Seyid Ahmet ve Şeyh İsa Hazretleri
Şeyh İsa hazretleri hayatının ve menkıbelerini anlatan eserlerde ve yaptığım araştırmalarda vardığım kanaat Seyit Ahmet, Şeyh İsa Hazretlerinin talebesi olarak görünüyor.
Akhisar Seyit Ahmet mahallesinde türbesi olan, Seyit Ahmet Hazretleri, Şeyh İsa Hazretlerinin talebesi ve yirmi üç yıl asadarlığını yapmış ve aslen Peygamber efendimizin soyundan olup seyittir.
Şeyh İsa hazretleri bir gün dervişleriyle şehirden bir köye davete giderler.
Karşı tarafta kalabalık bir kervan ve kervanın içinde birkaç bezirgân (tüccar) vardı.
Bu bezirgânlar uzakta Şeyh İsa Hazretlerini görüp, bir birilerine şaşkın bir hal üzere bakarlar. Hemen atlarından inip yaya olarak Şeyh İsa Hazretlerinin yanına gelirler, hepsi bir ağızdan Sultanım bu uzak diyara ne zaman geldiniz, hayret içinde sorarlar.
Şeyh Hazretleri sizlerden ayrıldığım gün geldim der.
Meğerse olayın aslı şu. Müslüman tüccarlar Dört gemiyle Rum elinden ( Anadolu’dan) Mağrip tarafına Batı Akdeniz ülkelerinden Tunus, Cezayir, İtalya taraflarına ticaret için giderler, dört gemi dolusu malı yükleyip Anadolu’yla gelmek üzere yola çıkarlar. Akdinizdeyken yedi koran gemisi Müslüman Tüccarların etrafını sararlar savaşmaya başlarlar hata bu çatışmada Müslümanlardan On kadar yiğit şehit olurlar, gemi kaptanı da sol tarafında yaralanır.
Bu yaralı kaptan tüccarları yanına çağırır. Ne durursunuz bizim bu yedi küffar gemiye gücümüz yetmez abdest alıp hulisi kalple Allaha yalvaralım,
Rumeli erenlerden velilerinden yardım isteyelim, bu baskında kurtulursak en sevdiğimiz beyaz Arap kölemizi Azad edelim, sadakalar verelim, Tüccarlarda nezirde bulunurlar dua ederler o an Şeyh İsa Hazretleri yanlarında görürler, Şeyh İsa Hazretleri onara gösterdiği rotaya doğru dümenlerini kırar tam yol devam edip küffar korsanların şerrinden kurtulup selamete çıkarlar.

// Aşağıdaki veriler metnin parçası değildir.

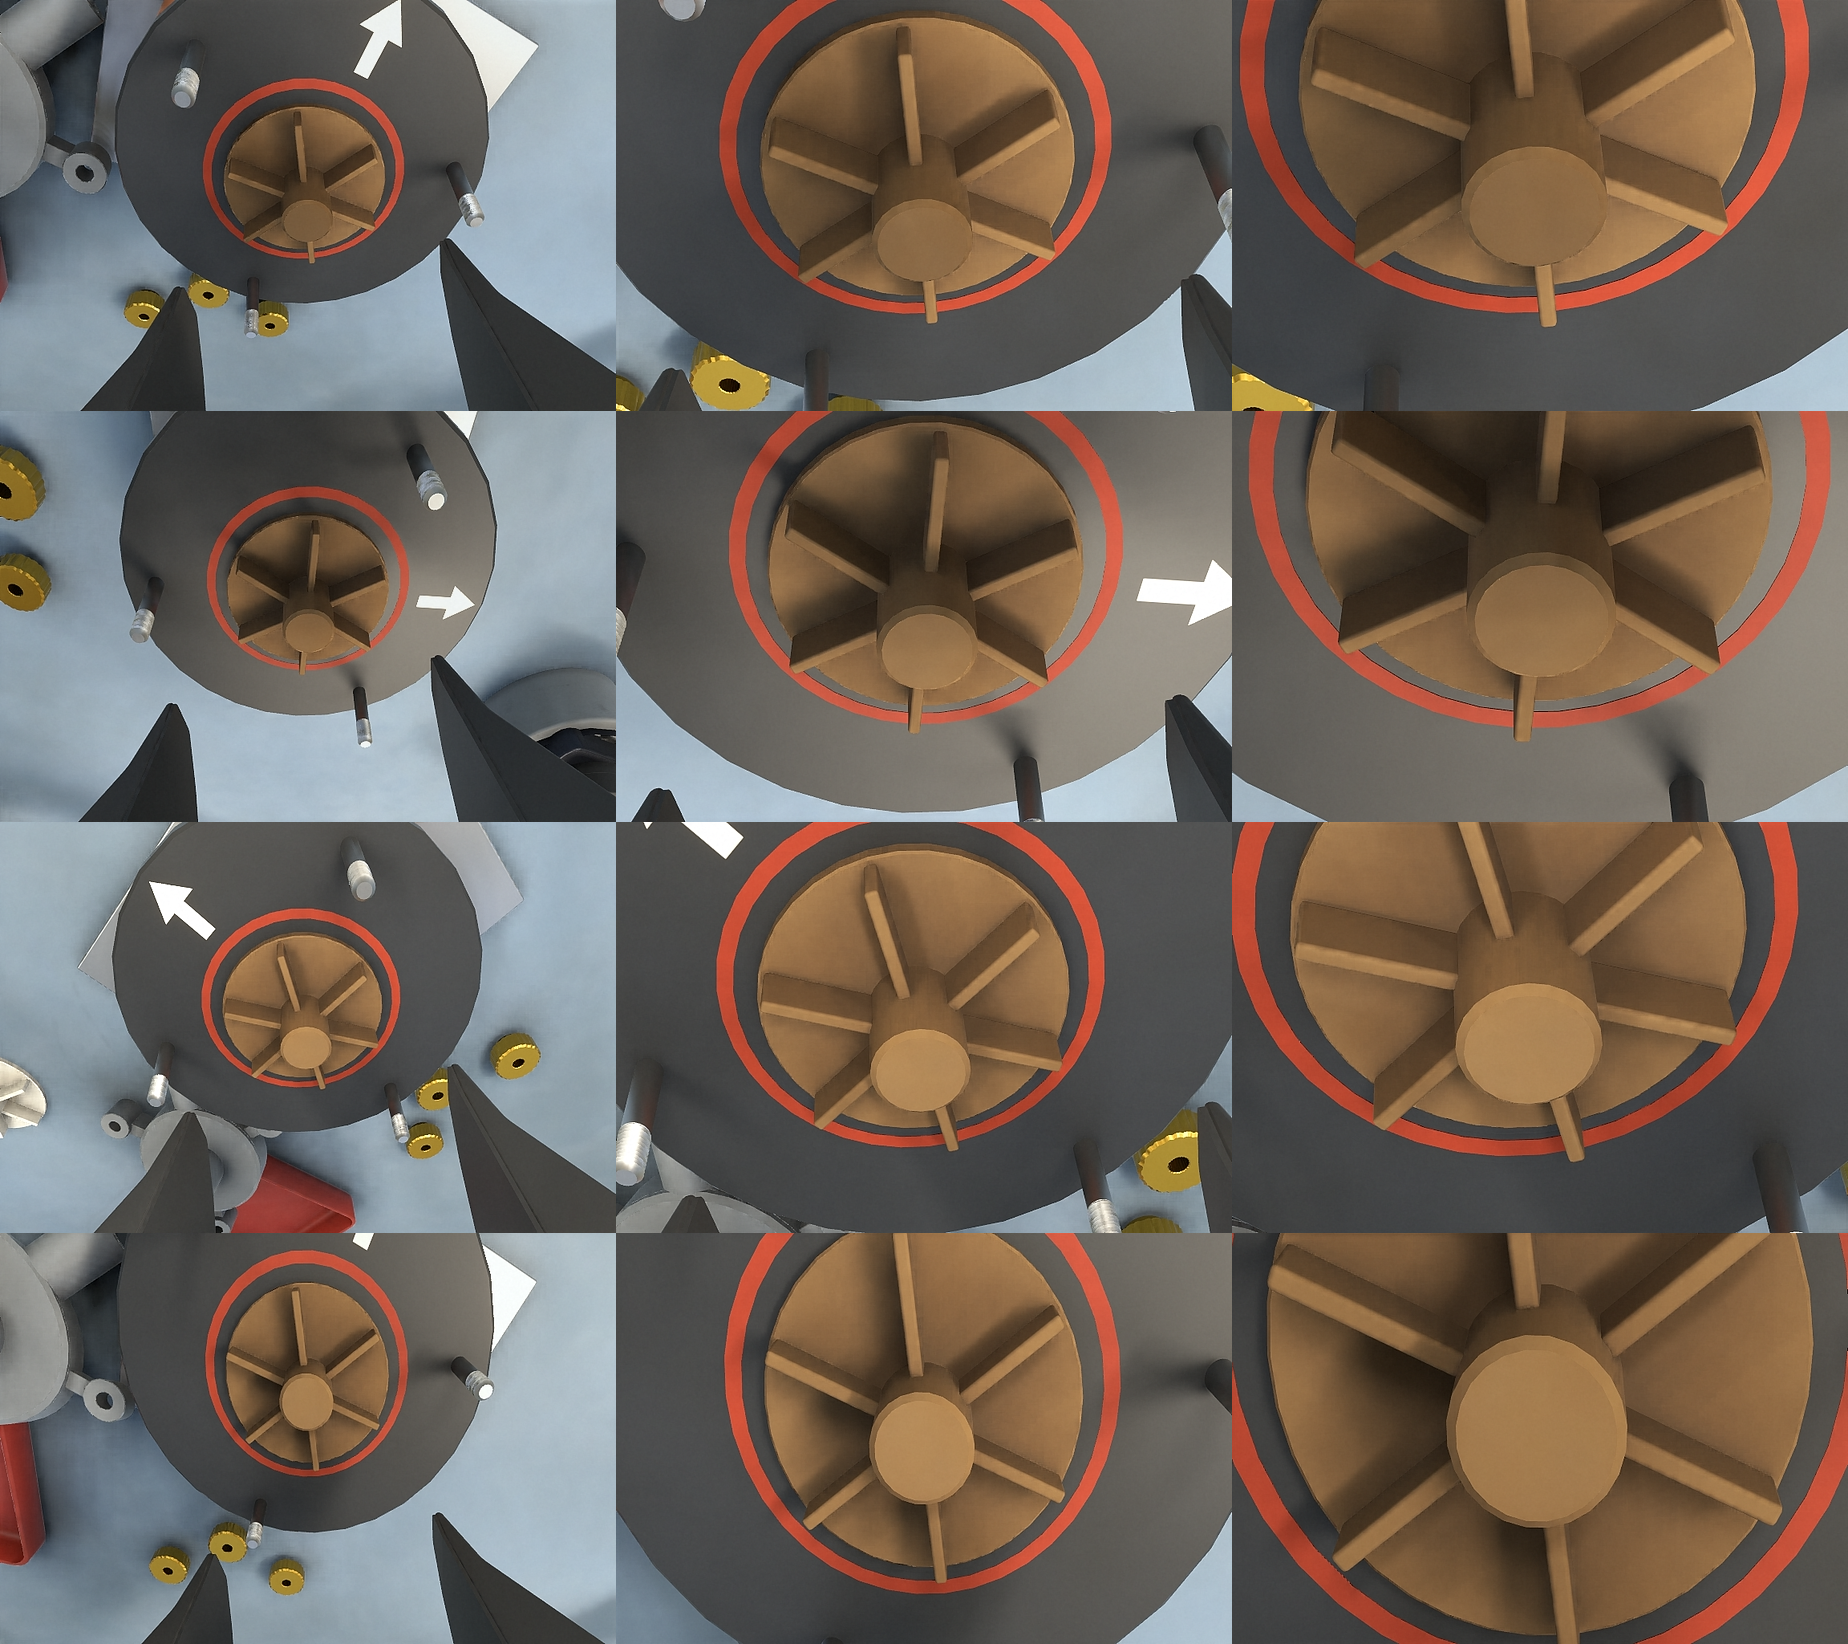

Şeyh İsa Hazretleri onardan ayrılır gider. Birkaç ay sonra tüccarlar kervanlarla mallarını İzmir’de alıp Anadolu’ya yola çıkarlar, Akhisar’dan geçerlerken yolda Şeyh İsa Hazretlerini görünce tanırlar ve yanına gelip elini öperler. Şeyhim mağrip nire Akhisar nire siz nasıl geldiniz derler. Şeyh İsa Hazretleri onlara ‘’ Mağrip ile Maşrik (batı-doğu) Ehli aşk için bir adım yoldur der:
Tüccarlar hemen en sevdiği bir beyaz Arap köleleri vardı İsmi seyit Ahmet idi, Seyit Ahmet’i çağırıp , Şeyh İsa Hazretlerine hediye ederler.
Kervan Şeyh Hazretlerinden izin alıp yoluna devam eder ( eskide İzmir’i Anadolu’ya bağlayan yol Akhisar, boyalı, kayacık, Gördes, Demirci, Simav üzerinde ulaşım sağlanıyordu)
Şey İsa Hazretlerine hediye edilen genç köleye Ahmet’e hürmet ve muhabbetle sarılır, evladım sen, Peygamberimizin nesebindensin Seyit sin, seni Azad ettim. Şeyh İsa Hazretleri dervişlerine döner derki yıllardan beridir içimde bir ukde vardı, param olsa bir köle satın alıp Azad edip, hürriyetine kavuşturayım. Ama param olmadığından dolayı bunu yapamadım. Cenabı Allah bu gün bunu bana nasip eyledi çok şükür dedi.
Seyid Ahmet, Şeyhin has talebelerinden oldu, hiç yanından ayrılmadı onu çok severdi. Tam yirmi üç yıl Şeyhin İsa Hazretlerinin asa darlık görevini ifa etti ve Akhisar’da vefat etti. Diye yazılıdır.
İnşallah bir başka yazımda da Şeyh İsa Hazretleriyle Sinan dedenin konusunu yazacağım.
Fi emanillah. Orhan Yavuz Ejder- Akhisar.